There is desperation in the voices of the people selling things. They tell you their stories and you don't know whether to believe it or not, it sounds so fantastic. "I make 33 dollars a month. My family lives 50 miles away but I don't have time to see them. I work 15 hours a day everyday". You want to help them, help them all, but can't. You can help a few or you can just ignore it completely because to admit the enormity of the problem would bring to the foreground, the glaring unfairness of it all. Why do I have money and they don't? Am I a better person, more deserving, more talented, did I work harder, am I smarter? Hardly. It just comes down to the simple fact that life isn't fair. And yet, within those parameters, you see that some of the people here are very happy, gracious, graceful, and productive, making choices that allow them to live their lives fully and happily within their society. As tourists we walk among these people, getting glimpses of how they live and what they do. It's amazing because it's different and it's the same. Different clothes, different food, different ways of doing the same things that we do, but with the same feelings that we have, the same reactions to situations that I would have. I delight to see myself, to recognize a piece of me in them.

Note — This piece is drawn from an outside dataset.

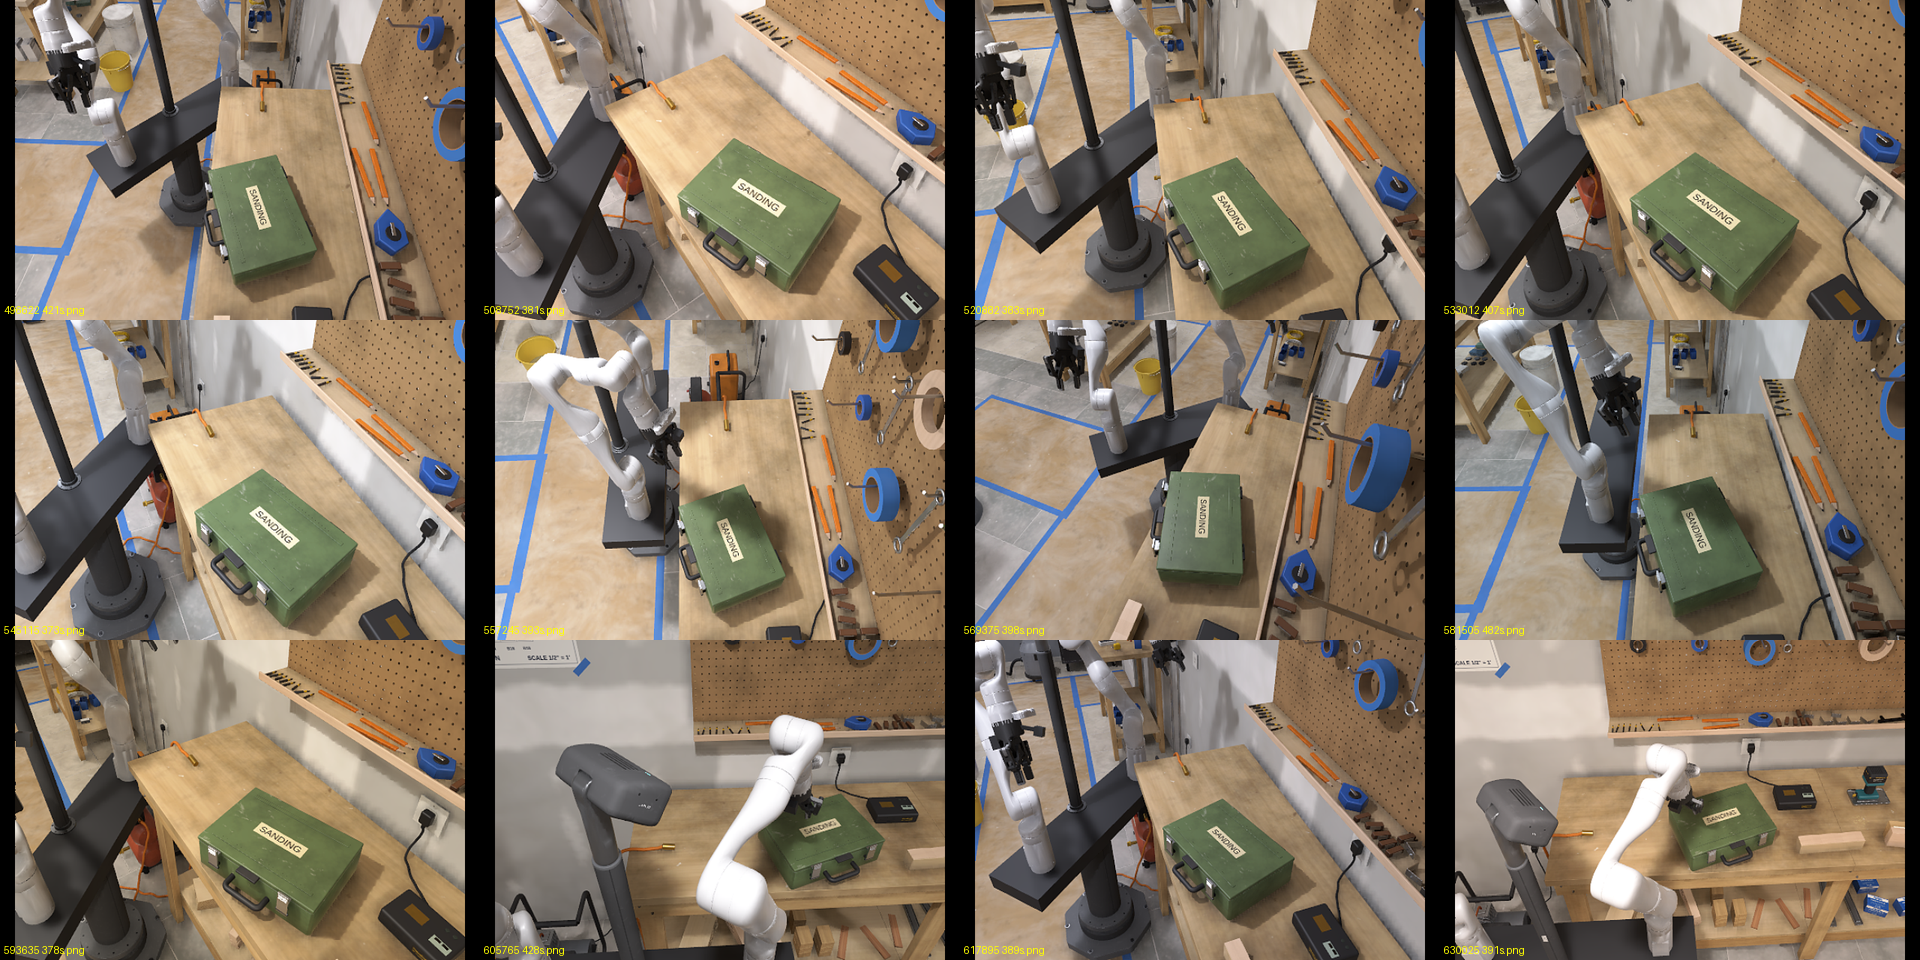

A blind beggars reacts to a coin dropping in his bowl. He smiles then frantically searches with his hand for the coin that hit the bowl and popped out. He could hear that it popped out from the way it sounded. He drums with one hand for a few seconds while he searches for the coin with the other hand. The drum sounds still talking, still making sense and calling to me. He finds the coin after a few seconds feels it's size, knows it's a 5 rupee coin, seems satisfied and drops it in the metal bowl and continues playing with 2 hands. Yes I can understand him. That's what I would do too. That but for luck, but for karma, but for a roll of the dice is me and I feel happy and sad when I recognize myself in him and in the other people of this wonderful terrible city.

2 comments:

  1. Thank you for this vivid description of poverty in Kathmandu. Great writing. I could see it all from your unfolding, and feel your engagement.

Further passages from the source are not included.